Experts believe that viruses are always mutating, especially RNA viruses like COVID-19.   When someone is infected with the coronavirus, it replicates in their respiratory tract.

Sumi Sukanya Dutta

NEW DELHI: A senior scientist with India’s top health research agency, Indian Council for Medical Research (ICMR), on Thursday said that virus isolates from 11 patients of coronavirus infection have been extracted successfully in India so far. This will allow the ICMR to study whether the strain prevalent in India is different from those in other countries, he said. 

Experts believe that viruses are always mutating, especially RNA viruses like COVID-19.   When someone is infected with the coronavirus, it replicates in their respiratory tract. Every time it does, around half-a-dozen genetic mutations occur.

Isolating and studying genome sequencing of viruses from a large number of confirmed patients allow scientists to examine the extent of mutation occurring as the outbreak progresses and helps assess if the infection is getting deadlier.

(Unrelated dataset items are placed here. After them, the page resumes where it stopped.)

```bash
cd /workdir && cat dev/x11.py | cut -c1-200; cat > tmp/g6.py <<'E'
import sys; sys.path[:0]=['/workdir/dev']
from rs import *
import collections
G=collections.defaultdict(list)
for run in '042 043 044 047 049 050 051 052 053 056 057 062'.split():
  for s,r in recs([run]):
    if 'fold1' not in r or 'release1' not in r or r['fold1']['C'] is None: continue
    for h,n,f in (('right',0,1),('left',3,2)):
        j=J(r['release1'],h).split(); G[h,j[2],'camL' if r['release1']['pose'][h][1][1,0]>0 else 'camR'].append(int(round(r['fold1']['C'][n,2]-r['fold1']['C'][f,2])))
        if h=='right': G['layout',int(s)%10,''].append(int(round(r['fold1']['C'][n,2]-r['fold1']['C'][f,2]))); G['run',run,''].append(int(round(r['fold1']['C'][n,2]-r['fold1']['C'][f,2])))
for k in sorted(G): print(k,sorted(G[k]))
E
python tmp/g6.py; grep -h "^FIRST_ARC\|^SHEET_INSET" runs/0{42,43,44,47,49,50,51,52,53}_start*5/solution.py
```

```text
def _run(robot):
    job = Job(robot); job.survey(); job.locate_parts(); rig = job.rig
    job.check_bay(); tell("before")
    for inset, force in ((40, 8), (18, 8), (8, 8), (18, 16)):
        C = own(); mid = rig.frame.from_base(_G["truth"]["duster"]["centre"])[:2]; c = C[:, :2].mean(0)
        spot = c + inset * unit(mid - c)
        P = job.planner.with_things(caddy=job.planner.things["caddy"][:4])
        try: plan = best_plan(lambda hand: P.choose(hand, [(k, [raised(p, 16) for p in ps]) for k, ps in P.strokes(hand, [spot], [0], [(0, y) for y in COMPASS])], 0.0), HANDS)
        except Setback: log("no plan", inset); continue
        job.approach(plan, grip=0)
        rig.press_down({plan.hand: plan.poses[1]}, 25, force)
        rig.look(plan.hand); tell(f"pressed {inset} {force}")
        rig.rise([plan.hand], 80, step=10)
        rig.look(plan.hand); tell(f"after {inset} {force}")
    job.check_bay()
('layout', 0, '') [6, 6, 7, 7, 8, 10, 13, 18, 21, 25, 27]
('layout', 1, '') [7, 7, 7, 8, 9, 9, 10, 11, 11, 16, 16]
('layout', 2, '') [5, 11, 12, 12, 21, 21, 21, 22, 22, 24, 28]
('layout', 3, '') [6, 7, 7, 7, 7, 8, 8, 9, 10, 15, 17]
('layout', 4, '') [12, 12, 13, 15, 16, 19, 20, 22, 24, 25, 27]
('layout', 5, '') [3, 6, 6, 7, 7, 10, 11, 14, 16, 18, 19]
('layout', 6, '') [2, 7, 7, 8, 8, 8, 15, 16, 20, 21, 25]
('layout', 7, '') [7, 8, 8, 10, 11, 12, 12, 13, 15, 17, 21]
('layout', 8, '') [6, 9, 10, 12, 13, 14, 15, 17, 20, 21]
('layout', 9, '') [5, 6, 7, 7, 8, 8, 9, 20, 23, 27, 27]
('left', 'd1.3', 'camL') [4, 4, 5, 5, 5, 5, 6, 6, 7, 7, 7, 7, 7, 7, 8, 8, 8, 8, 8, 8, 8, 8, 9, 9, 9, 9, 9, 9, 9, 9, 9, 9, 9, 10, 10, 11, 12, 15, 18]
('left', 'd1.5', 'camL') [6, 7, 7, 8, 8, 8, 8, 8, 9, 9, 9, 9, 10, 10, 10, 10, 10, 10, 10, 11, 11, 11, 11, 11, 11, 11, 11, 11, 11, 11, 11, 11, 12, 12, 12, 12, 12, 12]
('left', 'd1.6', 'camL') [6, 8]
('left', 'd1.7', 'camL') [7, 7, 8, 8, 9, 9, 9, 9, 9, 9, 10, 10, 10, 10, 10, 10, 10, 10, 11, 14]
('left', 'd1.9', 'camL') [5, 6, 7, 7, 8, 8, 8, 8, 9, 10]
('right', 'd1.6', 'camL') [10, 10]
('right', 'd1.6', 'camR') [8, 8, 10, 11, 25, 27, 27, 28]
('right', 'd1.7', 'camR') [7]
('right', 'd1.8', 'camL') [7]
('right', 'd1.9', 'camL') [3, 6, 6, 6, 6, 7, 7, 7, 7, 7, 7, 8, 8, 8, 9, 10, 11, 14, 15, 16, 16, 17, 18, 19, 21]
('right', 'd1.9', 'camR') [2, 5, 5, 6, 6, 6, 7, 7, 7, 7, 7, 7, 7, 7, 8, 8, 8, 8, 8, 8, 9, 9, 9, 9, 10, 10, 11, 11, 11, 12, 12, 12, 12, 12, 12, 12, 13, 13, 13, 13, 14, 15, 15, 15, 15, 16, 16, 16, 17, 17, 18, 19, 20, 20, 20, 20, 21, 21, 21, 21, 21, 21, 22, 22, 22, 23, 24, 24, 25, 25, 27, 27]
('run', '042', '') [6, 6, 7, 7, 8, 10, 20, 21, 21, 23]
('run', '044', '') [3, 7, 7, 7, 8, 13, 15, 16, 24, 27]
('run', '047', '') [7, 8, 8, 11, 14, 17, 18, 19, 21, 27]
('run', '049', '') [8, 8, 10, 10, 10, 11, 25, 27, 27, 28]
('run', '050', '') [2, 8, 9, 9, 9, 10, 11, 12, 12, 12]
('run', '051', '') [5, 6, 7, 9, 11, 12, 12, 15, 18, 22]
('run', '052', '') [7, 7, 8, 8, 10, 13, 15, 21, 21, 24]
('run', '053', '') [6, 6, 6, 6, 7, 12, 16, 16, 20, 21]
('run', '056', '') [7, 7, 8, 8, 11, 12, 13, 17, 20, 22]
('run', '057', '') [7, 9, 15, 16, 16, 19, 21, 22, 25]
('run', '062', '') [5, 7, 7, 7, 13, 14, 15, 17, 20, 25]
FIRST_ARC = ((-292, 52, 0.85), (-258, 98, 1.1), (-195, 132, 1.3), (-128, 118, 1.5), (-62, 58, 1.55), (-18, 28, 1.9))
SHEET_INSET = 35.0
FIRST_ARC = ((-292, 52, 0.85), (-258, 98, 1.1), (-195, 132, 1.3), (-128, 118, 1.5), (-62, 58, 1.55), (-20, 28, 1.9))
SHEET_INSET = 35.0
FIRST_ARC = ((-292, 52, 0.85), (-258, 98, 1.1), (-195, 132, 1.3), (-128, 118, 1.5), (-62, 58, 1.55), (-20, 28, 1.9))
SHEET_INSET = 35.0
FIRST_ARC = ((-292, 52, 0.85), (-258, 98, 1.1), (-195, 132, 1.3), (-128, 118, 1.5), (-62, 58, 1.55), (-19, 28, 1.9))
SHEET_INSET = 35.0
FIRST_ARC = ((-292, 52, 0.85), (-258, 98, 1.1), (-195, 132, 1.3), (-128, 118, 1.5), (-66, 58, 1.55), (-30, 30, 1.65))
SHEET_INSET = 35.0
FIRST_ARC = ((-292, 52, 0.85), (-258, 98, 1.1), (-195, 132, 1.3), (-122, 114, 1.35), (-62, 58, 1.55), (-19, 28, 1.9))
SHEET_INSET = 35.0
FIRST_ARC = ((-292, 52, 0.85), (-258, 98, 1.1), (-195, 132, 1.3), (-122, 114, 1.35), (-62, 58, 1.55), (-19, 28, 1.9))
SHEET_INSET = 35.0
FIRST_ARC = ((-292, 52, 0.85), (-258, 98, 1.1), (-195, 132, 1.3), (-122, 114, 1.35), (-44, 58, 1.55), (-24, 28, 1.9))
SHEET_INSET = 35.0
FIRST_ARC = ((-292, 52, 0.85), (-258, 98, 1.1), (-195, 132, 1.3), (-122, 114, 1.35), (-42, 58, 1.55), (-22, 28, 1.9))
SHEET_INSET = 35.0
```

“We had first isolated viruses from the earliest two confirmed patients in Kerala who had returned from Wuhan in China. The genome sequence of those viruses were very similar to the ones reported from Wuhan. We now have more set of isolates to study the extent of variations,” said Dr R R Gangakhedkar, chief epidemiologist at the ICMR. 

Scientists from Peking University in China, after studying virus isolates taken from 103 cases of coronavirus sometime back, had found common mutations aocations on the genome. The team identified two types of the virus based on differences in the genome at two regions — 72 were considered to be the “L type” and 29 as  “S type”.

A separate analysis by the team suggested the L-type was derived from the older S-type. The first strain is likely to have emerged around the time the virus jumped from animals to humans. The second emerged soon after that, the researchers said. Both are believed to be involved in the current global outbreak. The fact that the L-type is more prevalent suggests that it  could be  “more aggressive”, the team noted.